The two ignored the cops and continued their activity.
"Isn't that Henderson Chasing Wind?" The other cop asked her partner.
"Yeah. The kid from the wrestling team. I haven't seen him since graduation!" The first cop said.
"Daisy, we better use force on these two before they...ya know...'public indecency' and that stuff..."
The first cop was silent, her mouth hanging open.
"Daisy?" the cop asked, "Daisy, what are you...oh."
They were too late. The tossled snow now had more than simply blood on it now, If you catch my drift.

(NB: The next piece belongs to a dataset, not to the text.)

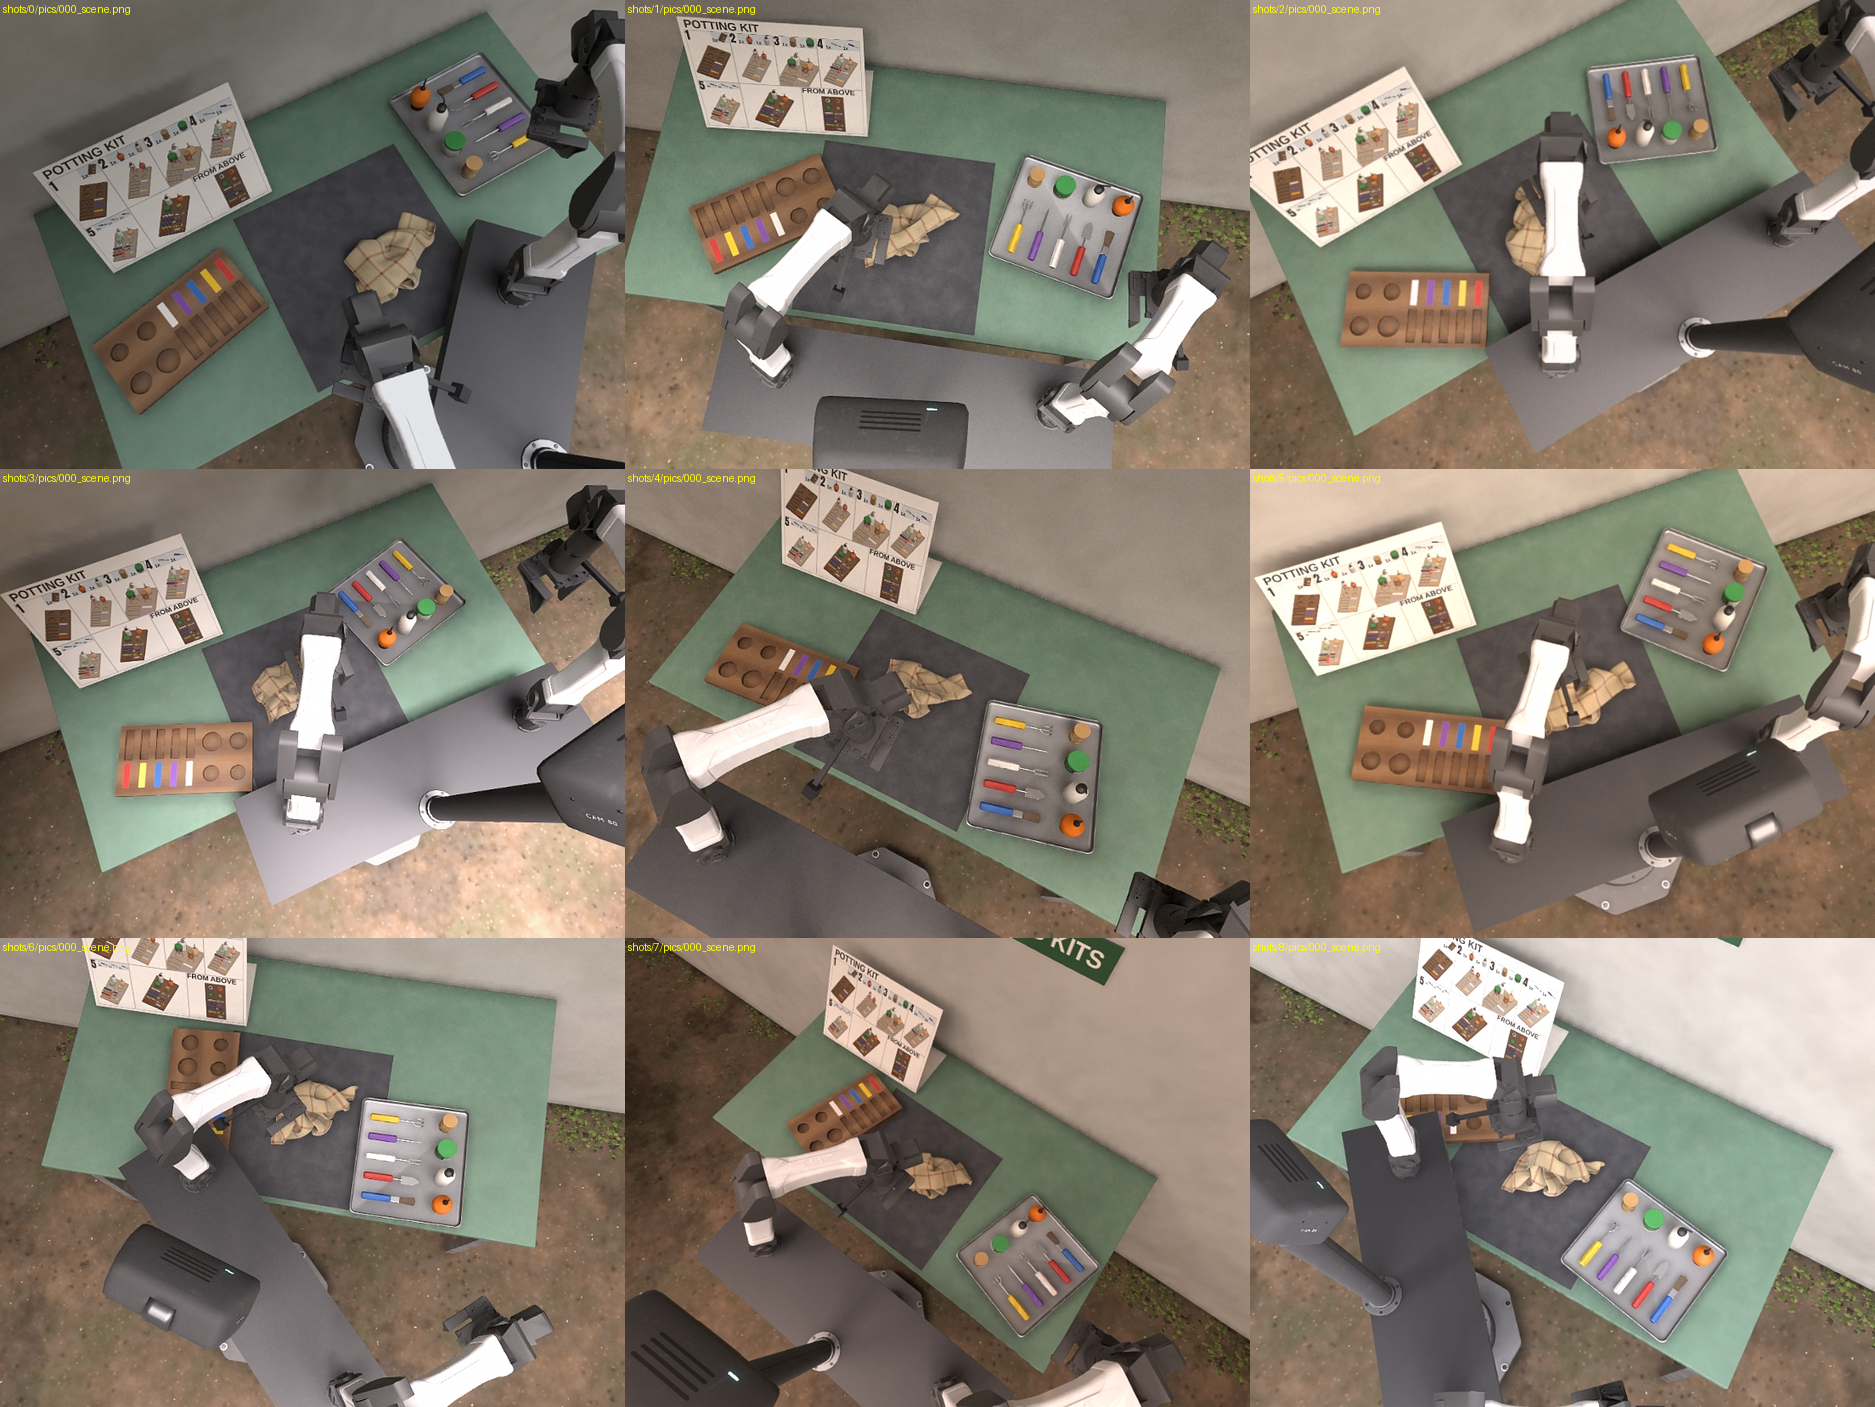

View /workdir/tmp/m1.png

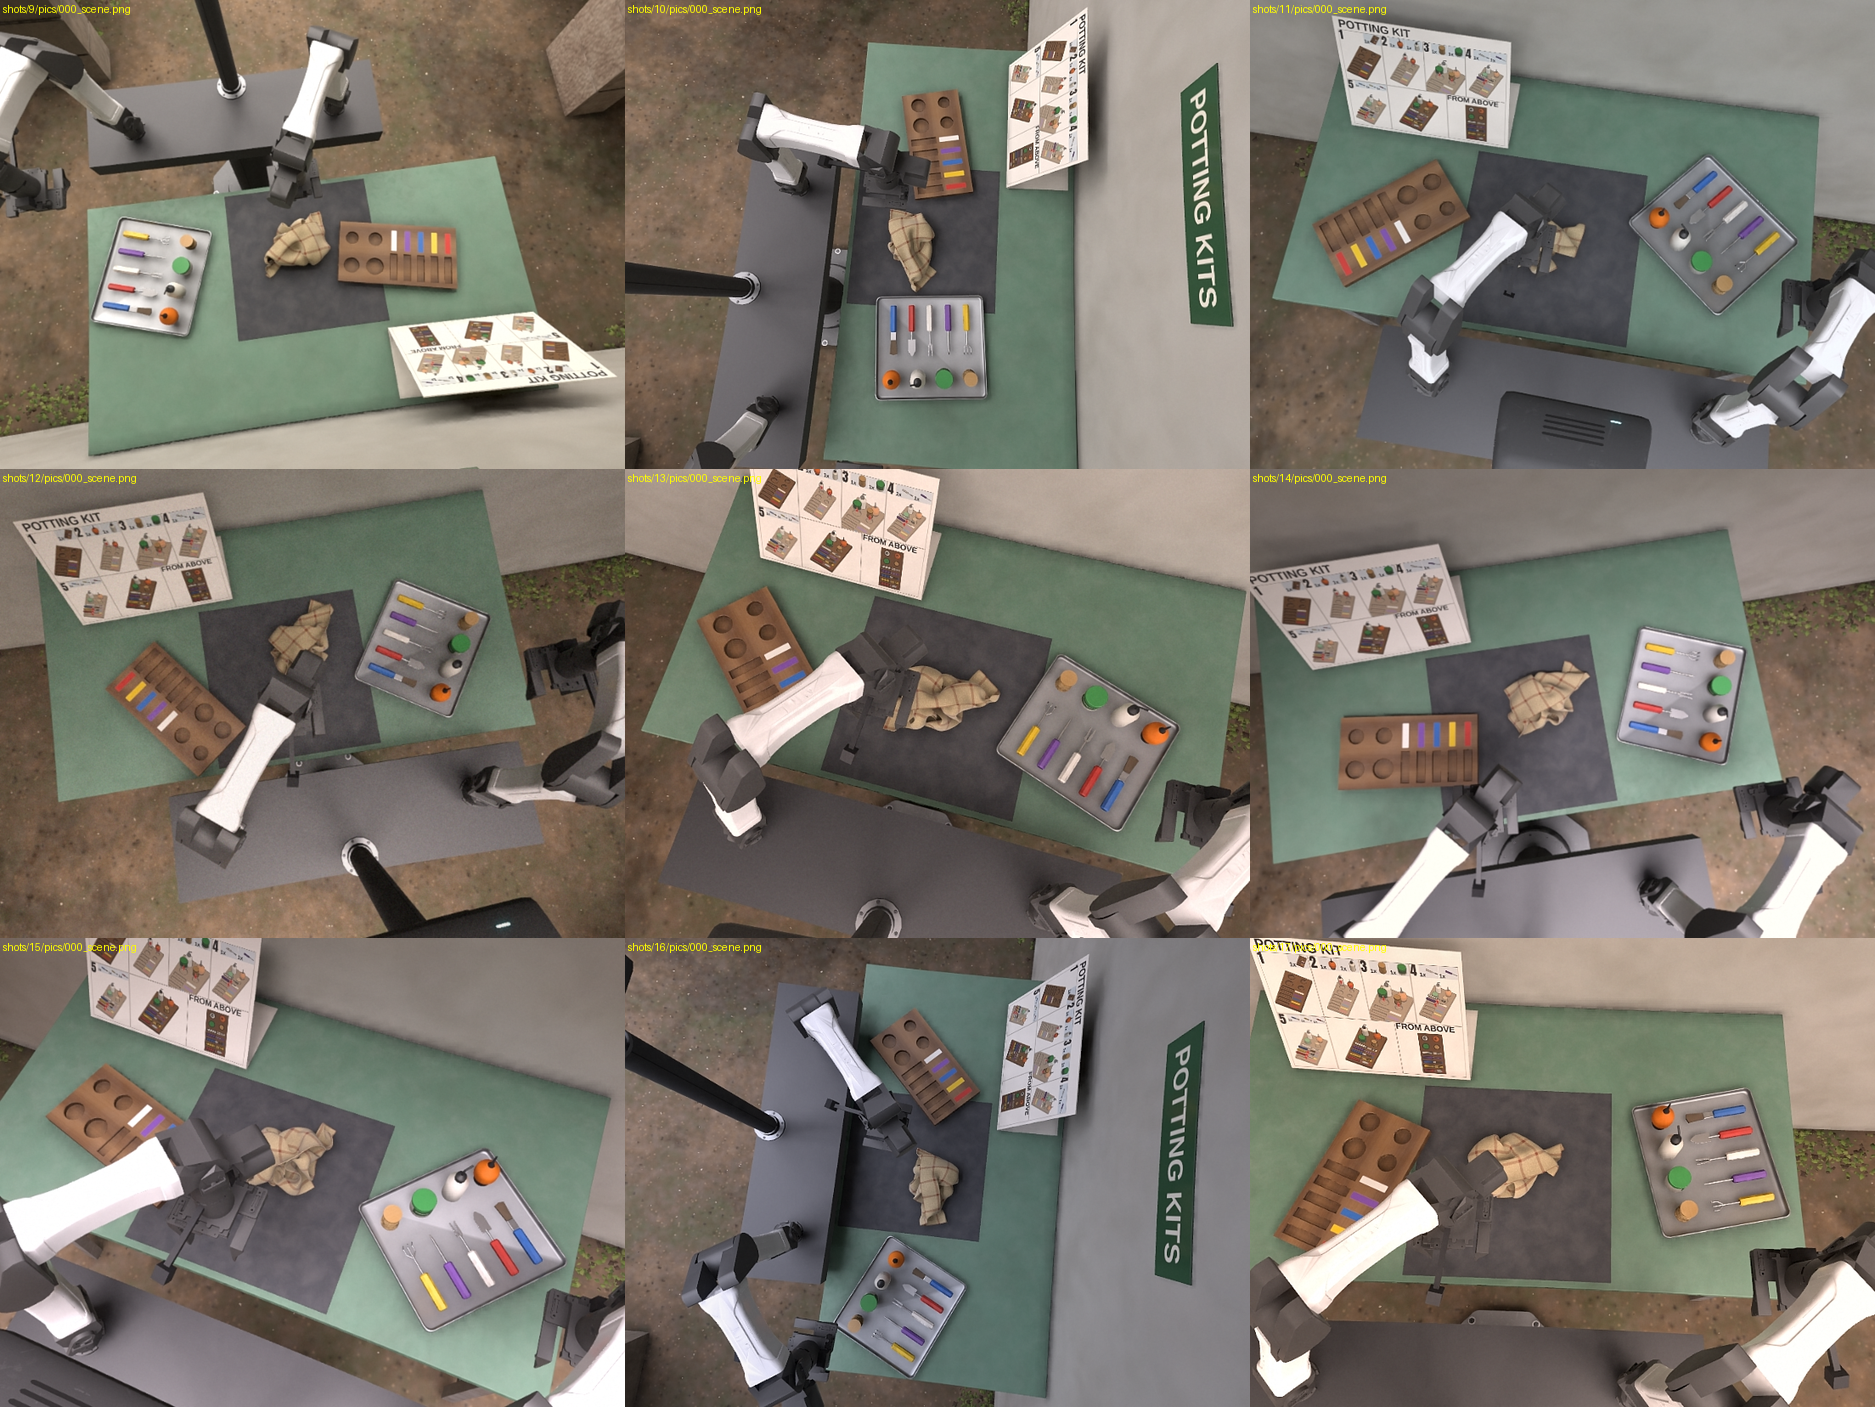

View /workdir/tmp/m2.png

Police cars were parked all around the perimeter of a high school were a super-powered being had been reported to be wreaking havoc. The wind was cold and the sky was cloudy. It was a middle class area, though it was well maintained.
"Oi, is it one of the ones I be hearing about on the news?" A bearded cop asked his partner as they exited their car.
"I haven't a clue!" His skinny partner replied, "Just that some youngsters said she was a quite ugly lady without a hair upon her noggin!"
"I say...we must be careful then. We should keep by the car if she needs a good ramming from us bobbies."
An official with a microphone began to speak towards the building.
"Attention, you intruder! Decease from the building at once or we shall come in to get you ourselves! You are covered at all flanks, so do the responsible thing and surrender into our custody!"
Suddenly, a window at the top of the school shattered as the decrepit monstress busted through it and descended to the ground. She quickly ran forward and began to slash at many officers.
"What the devil?! Shoot her! Beat her down! Hurry!" The official yelled out.
The various police attacked the bald menace as quickly as they could. The two cops who had just exited their car hopped in and honked for everyone to get out of their way, but the fight made too much noise. The official turned to yell at them, but was bitten by their opponent, who leapt at him from behind. His ear came off wish a small gush of blood. But then it was over, the policemen and policewomen were able to grab her and incapacitate her before throwing her into the back of an armored police vehicle.
"I am Thyrst!!!" She screamed as they locked her inside, "I will consume it all!!! It is not over!!!"